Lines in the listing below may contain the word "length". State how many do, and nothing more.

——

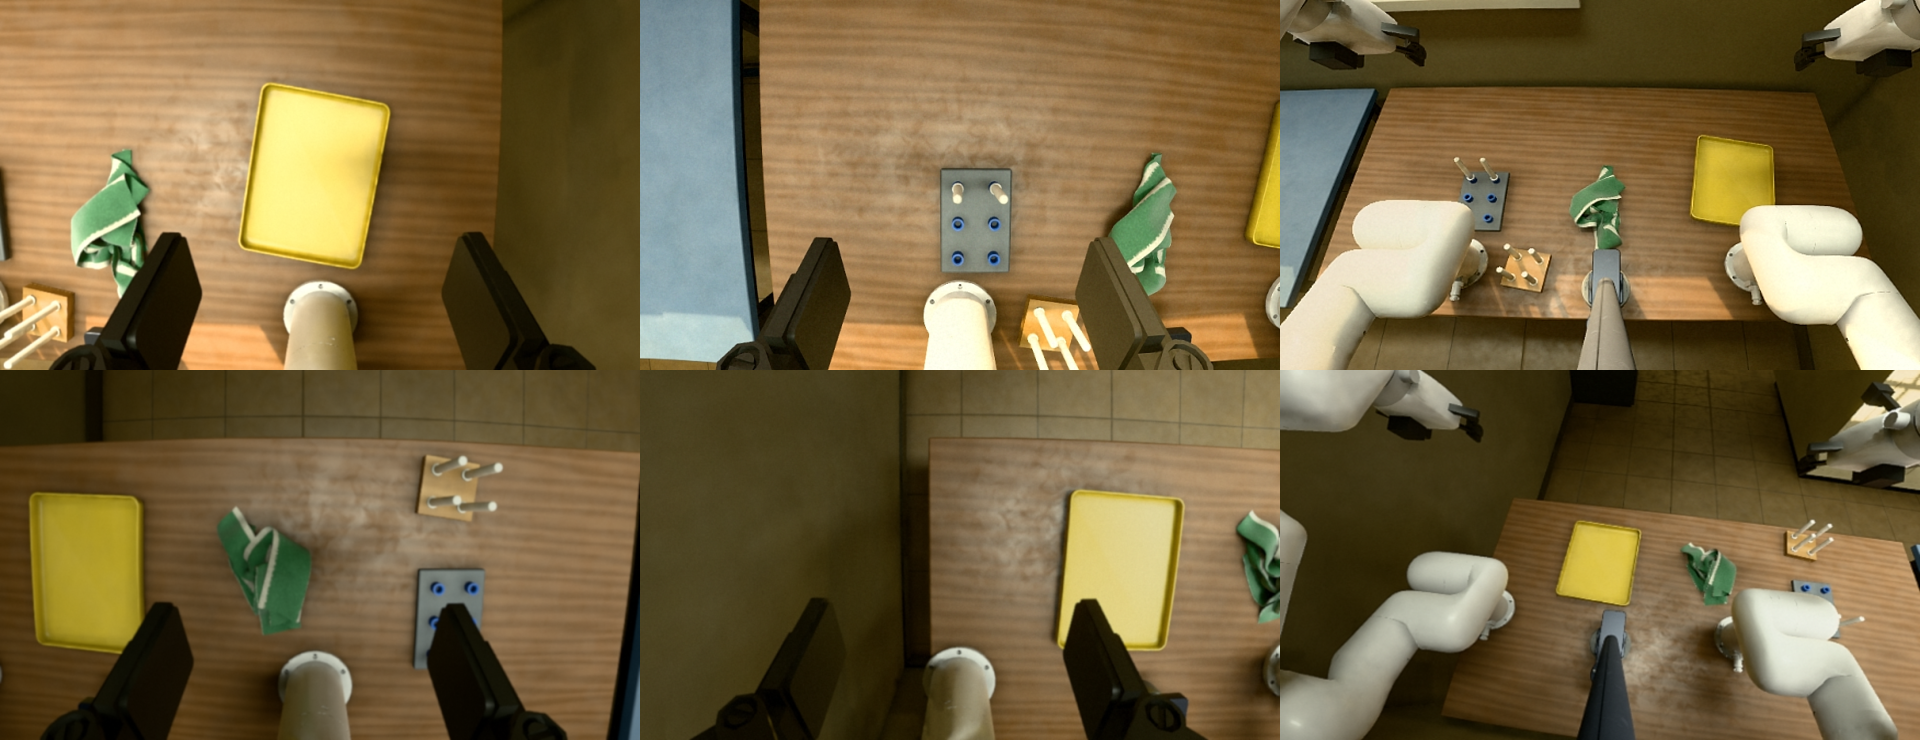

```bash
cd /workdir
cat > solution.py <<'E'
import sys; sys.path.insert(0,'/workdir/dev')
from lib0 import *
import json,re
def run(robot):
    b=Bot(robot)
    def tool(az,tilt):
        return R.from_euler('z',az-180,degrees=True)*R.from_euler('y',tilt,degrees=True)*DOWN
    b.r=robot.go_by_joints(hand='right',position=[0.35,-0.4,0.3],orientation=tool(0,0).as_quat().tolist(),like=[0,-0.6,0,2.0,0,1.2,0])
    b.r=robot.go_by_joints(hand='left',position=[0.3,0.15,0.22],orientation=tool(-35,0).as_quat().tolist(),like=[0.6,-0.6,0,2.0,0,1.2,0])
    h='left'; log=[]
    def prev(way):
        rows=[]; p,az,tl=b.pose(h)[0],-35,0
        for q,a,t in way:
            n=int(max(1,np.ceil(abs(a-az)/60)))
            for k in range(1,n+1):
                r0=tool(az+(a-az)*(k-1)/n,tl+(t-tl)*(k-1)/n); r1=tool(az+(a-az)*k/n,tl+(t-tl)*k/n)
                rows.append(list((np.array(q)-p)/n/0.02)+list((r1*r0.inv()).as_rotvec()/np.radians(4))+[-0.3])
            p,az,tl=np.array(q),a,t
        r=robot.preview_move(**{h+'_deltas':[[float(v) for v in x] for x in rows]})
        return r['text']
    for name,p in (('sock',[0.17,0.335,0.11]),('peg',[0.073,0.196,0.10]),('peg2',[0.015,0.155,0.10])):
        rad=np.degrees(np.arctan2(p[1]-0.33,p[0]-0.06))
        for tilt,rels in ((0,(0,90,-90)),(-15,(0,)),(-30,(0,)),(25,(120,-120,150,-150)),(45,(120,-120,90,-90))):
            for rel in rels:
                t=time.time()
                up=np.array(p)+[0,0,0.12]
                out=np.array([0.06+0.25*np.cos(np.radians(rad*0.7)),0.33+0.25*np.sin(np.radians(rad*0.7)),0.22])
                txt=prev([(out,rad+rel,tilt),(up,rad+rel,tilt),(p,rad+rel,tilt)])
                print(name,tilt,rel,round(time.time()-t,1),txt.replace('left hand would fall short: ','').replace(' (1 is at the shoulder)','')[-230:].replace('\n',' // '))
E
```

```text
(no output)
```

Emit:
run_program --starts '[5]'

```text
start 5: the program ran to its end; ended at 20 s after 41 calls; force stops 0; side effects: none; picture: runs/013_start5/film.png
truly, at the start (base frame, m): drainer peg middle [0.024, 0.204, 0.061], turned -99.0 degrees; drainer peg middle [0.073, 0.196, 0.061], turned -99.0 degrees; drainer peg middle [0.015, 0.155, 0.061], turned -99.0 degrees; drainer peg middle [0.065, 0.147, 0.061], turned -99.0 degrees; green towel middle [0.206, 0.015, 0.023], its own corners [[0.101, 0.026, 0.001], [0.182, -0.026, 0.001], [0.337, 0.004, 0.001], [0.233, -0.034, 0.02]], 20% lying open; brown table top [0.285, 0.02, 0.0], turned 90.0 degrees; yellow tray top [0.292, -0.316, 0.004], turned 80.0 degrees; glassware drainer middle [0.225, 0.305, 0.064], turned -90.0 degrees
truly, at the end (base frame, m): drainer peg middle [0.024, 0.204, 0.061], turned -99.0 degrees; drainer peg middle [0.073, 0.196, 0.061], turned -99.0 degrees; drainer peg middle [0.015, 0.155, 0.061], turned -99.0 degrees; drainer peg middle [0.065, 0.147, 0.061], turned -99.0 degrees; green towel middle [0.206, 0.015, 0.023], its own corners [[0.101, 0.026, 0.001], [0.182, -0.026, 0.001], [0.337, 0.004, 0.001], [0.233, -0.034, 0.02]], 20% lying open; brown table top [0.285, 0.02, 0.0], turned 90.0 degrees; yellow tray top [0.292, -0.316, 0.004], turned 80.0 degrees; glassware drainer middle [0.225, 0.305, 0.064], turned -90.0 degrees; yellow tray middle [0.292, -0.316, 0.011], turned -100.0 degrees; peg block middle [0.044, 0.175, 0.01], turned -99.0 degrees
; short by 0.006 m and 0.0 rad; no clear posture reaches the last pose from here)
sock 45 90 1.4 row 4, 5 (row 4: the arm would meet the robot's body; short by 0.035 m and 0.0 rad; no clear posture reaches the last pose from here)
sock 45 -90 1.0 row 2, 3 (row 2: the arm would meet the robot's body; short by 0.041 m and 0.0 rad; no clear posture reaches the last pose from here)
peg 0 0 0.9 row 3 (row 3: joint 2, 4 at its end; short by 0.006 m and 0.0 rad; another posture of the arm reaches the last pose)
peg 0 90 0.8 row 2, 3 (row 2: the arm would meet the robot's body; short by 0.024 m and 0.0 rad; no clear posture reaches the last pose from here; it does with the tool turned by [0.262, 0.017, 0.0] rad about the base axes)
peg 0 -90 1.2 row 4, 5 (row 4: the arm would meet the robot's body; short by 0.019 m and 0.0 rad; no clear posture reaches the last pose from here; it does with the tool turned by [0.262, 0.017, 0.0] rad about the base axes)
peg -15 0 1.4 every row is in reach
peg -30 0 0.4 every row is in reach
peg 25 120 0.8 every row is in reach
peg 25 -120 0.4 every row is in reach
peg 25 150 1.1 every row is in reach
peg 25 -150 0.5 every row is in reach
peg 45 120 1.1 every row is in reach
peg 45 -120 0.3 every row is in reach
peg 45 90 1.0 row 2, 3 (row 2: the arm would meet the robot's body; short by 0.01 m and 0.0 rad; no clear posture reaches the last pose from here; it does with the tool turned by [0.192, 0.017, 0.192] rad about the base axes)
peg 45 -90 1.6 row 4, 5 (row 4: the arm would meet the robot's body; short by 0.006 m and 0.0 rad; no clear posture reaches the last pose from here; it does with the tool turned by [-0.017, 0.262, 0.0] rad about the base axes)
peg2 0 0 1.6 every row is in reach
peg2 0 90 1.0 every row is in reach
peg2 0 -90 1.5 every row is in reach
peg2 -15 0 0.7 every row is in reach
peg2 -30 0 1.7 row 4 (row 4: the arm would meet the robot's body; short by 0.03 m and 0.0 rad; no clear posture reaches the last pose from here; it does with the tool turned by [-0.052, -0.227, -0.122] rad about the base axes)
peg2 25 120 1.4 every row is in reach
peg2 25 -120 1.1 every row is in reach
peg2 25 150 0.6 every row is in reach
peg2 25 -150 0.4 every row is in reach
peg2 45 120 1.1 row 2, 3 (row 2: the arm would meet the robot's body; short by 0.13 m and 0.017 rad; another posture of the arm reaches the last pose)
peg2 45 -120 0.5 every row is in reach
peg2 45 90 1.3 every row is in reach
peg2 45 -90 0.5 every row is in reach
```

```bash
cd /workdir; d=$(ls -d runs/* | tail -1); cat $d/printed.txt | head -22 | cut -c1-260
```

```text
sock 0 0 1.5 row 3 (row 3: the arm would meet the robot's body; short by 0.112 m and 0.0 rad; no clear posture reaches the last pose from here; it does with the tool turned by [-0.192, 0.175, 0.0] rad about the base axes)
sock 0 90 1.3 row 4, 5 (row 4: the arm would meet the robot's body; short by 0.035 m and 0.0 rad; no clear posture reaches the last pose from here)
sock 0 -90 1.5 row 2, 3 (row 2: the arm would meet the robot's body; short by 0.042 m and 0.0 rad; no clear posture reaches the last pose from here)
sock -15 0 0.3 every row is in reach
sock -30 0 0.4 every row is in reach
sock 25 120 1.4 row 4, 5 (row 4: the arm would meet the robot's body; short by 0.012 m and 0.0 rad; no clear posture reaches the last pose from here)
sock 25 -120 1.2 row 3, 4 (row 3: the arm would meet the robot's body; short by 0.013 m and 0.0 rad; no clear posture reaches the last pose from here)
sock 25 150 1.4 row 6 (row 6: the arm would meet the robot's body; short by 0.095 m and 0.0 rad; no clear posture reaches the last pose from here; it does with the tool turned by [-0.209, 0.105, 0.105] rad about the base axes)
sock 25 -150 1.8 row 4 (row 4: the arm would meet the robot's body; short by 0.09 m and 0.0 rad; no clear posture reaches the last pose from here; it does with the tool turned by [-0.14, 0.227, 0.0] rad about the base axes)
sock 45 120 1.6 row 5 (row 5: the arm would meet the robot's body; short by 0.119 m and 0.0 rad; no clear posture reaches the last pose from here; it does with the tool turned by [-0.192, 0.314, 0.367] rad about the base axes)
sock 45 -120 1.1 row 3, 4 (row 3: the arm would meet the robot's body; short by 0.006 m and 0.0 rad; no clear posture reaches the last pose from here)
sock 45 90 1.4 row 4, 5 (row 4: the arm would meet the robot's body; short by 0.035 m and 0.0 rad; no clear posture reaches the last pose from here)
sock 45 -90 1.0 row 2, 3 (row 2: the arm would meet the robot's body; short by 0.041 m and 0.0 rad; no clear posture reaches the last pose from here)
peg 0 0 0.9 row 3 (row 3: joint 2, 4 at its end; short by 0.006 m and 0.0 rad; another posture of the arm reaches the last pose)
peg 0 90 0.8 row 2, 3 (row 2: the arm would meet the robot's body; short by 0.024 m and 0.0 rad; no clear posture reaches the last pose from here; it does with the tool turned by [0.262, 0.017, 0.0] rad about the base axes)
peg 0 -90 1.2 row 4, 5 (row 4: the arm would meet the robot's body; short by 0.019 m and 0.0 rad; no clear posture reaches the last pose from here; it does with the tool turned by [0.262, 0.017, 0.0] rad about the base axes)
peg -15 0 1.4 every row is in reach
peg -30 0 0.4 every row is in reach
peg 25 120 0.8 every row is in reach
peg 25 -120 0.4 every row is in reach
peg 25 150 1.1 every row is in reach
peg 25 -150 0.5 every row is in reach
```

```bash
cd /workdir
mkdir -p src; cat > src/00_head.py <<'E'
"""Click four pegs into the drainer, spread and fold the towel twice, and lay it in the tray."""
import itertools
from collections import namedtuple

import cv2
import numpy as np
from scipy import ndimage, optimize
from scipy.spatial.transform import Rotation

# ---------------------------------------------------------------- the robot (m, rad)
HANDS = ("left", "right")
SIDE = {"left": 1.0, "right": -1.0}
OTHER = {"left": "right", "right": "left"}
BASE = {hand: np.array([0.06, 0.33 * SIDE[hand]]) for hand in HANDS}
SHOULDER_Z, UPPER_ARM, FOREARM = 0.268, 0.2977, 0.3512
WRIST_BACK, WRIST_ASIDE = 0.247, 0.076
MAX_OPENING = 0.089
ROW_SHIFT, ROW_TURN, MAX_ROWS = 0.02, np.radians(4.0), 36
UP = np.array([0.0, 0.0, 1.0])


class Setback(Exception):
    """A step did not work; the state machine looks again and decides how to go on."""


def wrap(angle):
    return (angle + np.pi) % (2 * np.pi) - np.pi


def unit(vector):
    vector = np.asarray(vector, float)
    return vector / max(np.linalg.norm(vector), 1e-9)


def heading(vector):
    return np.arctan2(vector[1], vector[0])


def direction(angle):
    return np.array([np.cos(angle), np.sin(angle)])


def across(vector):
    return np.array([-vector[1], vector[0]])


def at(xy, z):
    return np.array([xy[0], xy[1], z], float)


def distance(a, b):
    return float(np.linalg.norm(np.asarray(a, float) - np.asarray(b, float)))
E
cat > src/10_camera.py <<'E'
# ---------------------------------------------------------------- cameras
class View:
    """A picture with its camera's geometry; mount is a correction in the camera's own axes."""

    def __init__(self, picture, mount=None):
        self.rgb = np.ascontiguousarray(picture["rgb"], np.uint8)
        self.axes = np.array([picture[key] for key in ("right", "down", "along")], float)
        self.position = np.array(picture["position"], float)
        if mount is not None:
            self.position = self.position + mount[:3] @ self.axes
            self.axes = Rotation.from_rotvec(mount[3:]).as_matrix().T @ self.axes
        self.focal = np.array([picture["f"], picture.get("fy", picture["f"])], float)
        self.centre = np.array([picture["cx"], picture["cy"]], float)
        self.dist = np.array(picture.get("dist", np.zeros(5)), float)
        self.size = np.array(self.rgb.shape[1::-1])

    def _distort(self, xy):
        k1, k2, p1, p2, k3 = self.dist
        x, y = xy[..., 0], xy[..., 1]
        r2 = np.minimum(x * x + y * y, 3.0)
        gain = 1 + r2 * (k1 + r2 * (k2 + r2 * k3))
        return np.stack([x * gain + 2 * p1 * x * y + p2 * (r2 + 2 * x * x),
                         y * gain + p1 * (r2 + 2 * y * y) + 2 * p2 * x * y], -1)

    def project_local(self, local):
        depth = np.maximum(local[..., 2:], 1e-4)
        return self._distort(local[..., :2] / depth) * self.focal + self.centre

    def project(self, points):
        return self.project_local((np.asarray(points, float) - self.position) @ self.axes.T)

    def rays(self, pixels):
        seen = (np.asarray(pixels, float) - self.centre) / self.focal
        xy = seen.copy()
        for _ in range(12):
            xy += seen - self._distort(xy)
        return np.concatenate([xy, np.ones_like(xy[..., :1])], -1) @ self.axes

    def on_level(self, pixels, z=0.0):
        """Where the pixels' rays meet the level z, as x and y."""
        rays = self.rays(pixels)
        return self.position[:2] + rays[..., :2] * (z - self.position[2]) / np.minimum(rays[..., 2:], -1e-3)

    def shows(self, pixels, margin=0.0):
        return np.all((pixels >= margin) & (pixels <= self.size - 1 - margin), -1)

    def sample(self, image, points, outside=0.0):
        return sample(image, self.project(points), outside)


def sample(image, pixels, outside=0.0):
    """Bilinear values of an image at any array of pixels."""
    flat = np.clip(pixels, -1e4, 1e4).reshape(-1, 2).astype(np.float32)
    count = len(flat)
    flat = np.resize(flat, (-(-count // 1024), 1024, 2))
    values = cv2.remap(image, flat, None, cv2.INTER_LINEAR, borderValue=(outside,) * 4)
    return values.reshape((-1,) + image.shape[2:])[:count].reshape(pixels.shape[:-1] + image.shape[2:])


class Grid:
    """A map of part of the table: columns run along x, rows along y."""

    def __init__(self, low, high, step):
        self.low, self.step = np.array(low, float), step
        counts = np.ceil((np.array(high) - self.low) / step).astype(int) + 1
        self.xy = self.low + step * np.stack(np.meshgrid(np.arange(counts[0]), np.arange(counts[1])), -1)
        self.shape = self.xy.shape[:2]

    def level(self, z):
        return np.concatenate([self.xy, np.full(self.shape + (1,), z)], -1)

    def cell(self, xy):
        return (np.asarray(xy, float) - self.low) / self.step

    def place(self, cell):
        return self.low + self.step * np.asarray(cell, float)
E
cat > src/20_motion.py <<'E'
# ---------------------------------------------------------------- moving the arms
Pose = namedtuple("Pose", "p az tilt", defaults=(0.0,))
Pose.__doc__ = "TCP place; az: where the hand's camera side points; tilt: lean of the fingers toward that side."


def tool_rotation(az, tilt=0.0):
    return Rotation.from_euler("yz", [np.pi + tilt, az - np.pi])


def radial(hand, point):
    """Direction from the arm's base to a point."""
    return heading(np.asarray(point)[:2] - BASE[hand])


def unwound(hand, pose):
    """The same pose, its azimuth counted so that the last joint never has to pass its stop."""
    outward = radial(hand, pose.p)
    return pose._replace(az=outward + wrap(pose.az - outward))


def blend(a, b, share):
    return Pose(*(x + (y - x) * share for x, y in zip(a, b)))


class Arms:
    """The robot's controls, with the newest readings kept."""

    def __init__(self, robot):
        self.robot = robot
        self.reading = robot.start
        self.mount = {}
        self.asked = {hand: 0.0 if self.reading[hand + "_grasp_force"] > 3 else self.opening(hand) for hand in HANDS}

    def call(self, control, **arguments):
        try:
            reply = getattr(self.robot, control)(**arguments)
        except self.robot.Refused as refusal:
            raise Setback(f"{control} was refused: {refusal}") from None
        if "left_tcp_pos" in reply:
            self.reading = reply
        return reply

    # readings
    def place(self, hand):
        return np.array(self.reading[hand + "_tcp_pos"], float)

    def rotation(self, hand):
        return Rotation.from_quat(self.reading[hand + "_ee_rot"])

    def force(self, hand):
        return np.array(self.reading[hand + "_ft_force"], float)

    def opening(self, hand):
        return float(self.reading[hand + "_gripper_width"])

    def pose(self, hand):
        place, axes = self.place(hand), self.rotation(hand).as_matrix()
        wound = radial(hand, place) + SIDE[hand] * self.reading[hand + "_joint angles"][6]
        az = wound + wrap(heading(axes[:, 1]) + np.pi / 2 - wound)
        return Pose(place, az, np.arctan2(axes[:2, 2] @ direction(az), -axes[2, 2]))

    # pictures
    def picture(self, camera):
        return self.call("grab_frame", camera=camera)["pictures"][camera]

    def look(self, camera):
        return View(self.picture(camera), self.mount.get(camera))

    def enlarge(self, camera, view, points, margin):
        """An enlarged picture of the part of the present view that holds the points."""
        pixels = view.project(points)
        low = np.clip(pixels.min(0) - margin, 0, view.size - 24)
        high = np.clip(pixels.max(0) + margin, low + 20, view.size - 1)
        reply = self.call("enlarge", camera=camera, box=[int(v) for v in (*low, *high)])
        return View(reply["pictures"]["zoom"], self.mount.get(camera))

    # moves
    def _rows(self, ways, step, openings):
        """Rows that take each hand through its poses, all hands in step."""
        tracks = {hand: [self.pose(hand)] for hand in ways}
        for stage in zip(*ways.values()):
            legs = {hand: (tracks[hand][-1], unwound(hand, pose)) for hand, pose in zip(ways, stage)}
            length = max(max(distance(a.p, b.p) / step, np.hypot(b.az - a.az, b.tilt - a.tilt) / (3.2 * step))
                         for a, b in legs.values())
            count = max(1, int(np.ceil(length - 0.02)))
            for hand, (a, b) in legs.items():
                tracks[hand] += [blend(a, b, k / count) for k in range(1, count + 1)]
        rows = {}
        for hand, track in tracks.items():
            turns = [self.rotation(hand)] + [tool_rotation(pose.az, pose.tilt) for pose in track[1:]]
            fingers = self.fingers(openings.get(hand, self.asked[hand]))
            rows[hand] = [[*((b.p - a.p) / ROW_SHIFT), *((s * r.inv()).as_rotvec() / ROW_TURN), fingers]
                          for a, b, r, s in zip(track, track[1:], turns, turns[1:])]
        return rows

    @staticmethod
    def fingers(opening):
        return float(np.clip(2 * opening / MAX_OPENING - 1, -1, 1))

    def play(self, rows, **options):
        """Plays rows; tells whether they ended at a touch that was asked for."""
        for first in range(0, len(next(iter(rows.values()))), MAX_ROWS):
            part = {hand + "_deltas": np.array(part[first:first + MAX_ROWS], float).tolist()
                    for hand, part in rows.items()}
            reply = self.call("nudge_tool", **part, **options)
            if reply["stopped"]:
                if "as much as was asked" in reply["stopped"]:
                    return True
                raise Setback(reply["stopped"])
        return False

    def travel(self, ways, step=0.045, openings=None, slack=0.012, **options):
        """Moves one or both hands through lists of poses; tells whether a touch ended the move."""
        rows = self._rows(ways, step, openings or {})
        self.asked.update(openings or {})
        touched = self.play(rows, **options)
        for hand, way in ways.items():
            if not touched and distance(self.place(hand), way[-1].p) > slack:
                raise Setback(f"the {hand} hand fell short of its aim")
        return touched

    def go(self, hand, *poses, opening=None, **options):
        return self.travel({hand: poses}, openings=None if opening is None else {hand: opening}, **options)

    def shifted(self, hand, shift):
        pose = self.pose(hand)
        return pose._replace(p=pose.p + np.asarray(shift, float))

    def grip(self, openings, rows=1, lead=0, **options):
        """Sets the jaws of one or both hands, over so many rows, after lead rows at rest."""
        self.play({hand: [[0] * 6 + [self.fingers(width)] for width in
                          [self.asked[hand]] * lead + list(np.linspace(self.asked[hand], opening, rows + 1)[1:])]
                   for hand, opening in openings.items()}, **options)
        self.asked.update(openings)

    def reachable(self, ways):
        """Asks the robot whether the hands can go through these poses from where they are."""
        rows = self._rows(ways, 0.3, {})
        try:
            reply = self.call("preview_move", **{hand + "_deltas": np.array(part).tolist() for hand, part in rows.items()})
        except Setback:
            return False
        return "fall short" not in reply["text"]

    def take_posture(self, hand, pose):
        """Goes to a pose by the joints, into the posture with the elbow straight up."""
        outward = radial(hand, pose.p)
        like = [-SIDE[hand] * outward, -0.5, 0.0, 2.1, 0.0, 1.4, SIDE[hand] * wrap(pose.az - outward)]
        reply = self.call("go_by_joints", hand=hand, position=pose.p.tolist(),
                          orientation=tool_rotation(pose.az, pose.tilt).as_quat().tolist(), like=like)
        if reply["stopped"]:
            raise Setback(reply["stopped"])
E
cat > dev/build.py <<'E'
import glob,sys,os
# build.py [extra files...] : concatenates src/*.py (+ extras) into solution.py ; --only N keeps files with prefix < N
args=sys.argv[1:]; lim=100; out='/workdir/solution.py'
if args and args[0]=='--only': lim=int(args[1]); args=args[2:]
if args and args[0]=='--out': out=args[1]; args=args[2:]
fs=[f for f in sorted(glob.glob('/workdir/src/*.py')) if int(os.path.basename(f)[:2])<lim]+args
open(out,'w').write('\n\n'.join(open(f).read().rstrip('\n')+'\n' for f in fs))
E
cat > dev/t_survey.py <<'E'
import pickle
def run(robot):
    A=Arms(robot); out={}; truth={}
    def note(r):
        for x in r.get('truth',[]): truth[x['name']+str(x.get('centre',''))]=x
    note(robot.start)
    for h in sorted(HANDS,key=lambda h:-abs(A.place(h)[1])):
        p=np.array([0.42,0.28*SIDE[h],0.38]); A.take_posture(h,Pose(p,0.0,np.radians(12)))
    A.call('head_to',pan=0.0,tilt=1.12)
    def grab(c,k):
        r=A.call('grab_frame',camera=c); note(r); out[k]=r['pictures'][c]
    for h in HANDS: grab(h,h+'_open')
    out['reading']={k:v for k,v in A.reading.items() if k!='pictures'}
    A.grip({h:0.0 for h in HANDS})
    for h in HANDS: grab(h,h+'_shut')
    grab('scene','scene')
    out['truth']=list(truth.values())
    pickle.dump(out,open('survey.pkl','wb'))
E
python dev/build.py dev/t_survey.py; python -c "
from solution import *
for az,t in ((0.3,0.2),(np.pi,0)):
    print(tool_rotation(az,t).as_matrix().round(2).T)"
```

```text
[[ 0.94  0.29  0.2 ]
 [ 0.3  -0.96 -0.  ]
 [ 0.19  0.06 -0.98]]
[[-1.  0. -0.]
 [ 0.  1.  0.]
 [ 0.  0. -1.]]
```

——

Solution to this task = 2